My point is simply that the Pearls set up a false dichotomy. They point at the worst behaved children and then blame those children’s behavior on parents’ failure to follow the extremely authoritarian parenting methods they advocate. What gets left out of the picture are children like mine, children who are absolutely not raised anything like the Pearls advocate and are yet intelligent, well behaved, and willing to cooperate.

What is also ignored is that there are other parenting methods out there, parenting methods that actually work a whole lot better than those of the Pearls. It’s not “follow the Pearls” or “let your children run wild.” It’s not “require absolute obedience” or “give your children everything they want.” It’s almost like the Pearls have no idea other parenting methods actually exist.

Reducing all children and families into two categories – well behaved children whose parents have used the Pearls’ discipline methods, and hateful, out of control children whose parents have not used the Pearls discipline methods – is simplistic and quite simply wrong and misleading. But unfortunately, it works quite well as a scare tactic to rope susceptible parents into following the Pearls’ methods.
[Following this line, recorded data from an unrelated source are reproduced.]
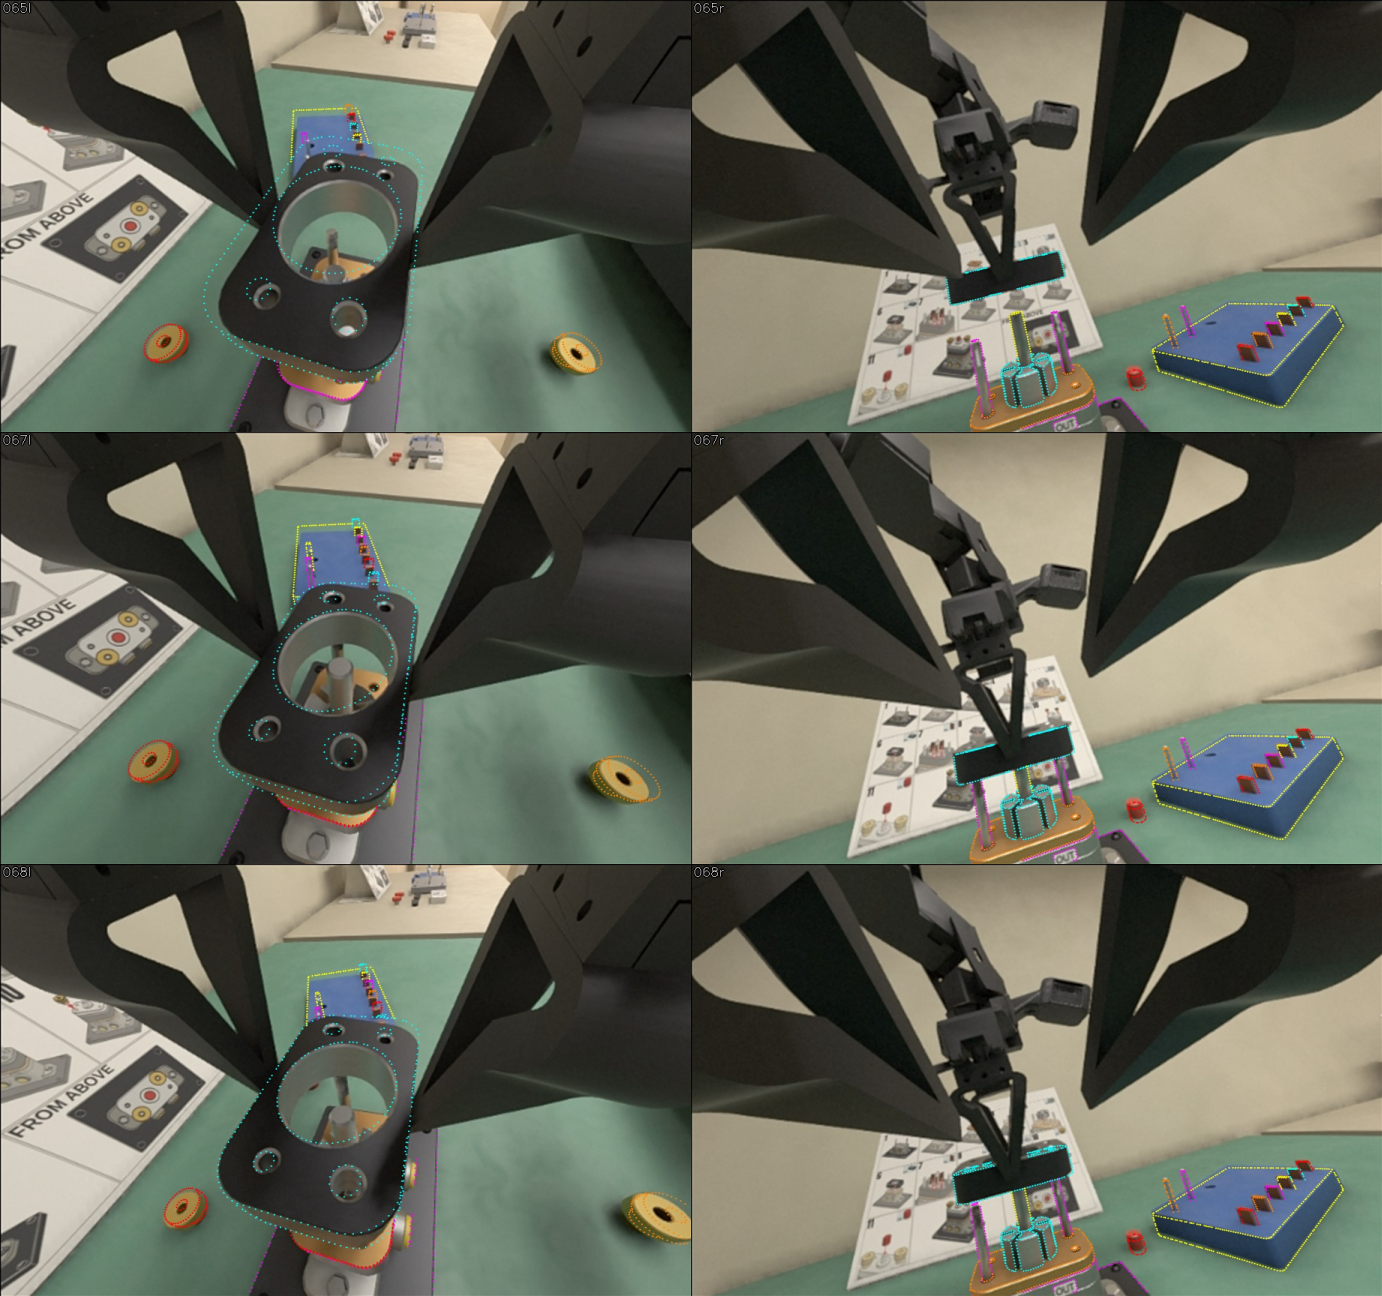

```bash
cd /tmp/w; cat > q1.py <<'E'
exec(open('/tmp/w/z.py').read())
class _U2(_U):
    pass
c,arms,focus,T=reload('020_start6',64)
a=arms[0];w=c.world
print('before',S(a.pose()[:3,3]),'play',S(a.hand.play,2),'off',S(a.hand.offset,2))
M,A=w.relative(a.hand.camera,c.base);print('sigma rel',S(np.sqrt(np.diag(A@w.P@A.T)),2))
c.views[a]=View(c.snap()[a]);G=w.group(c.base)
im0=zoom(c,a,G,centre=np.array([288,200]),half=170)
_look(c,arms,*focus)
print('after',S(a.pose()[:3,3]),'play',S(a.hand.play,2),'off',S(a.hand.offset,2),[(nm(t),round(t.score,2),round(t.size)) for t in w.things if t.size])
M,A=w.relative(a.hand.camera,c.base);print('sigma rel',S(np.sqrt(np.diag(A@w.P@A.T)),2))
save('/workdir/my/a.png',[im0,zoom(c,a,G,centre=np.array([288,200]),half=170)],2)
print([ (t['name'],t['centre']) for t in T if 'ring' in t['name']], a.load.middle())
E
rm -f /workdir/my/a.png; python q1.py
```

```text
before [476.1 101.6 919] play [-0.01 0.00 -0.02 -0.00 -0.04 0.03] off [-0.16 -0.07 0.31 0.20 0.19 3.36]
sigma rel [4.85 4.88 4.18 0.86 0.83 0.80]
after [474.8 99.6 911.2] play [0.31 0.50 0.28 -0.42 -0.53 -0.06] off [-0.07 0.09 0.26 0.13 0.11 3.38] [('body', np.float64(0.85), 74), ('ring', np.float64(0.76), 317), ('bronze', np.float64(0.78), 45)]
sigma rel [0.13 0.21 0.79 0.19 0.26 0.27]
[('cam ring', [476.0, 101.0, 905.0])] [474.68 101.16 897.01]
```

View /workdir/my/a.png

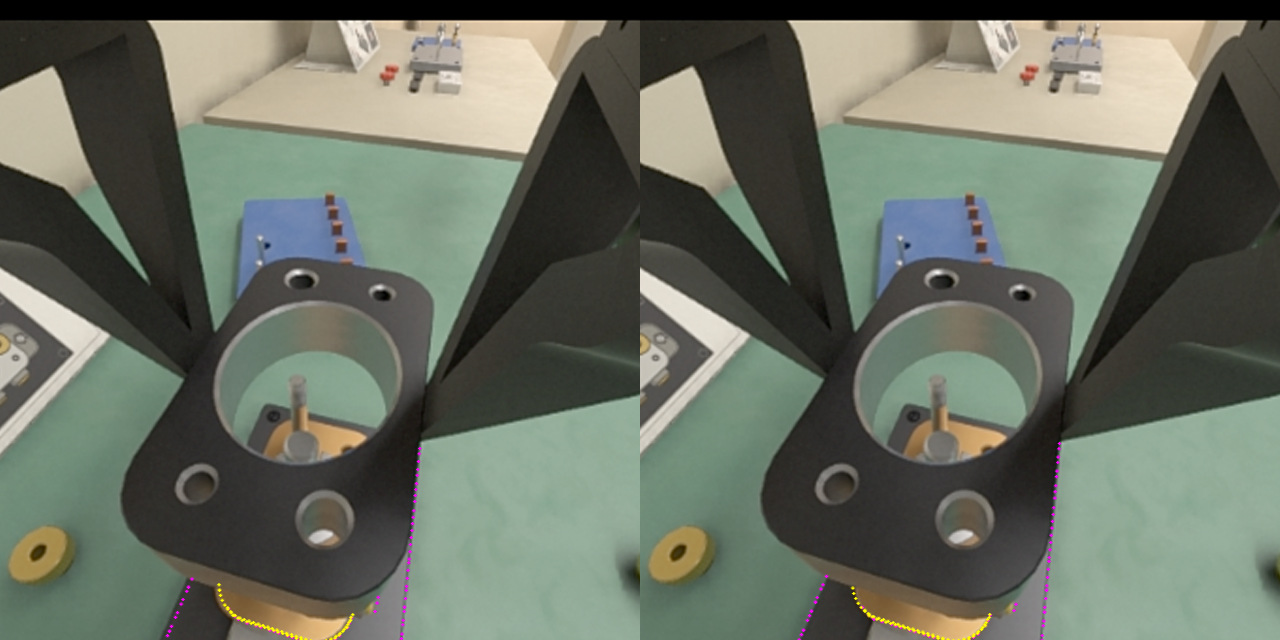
Note: As readers have pointed out, there is also the fact that perfect behavior is not the goal and that every child will behave poorly when tired or otherwise stressed. I didn’t discuss these things in this post because I’ve discussed them before and they’re not the point of the post.

However, given that this is the first that some of you have read of what I’ve written on parenting, I’m going to spend the next few days re-posting some of what I have written on parenting, discipline, and the methods promoted by Michael Pearl. For those of you who have long followed my blog, you might find re-reading these posts interesting.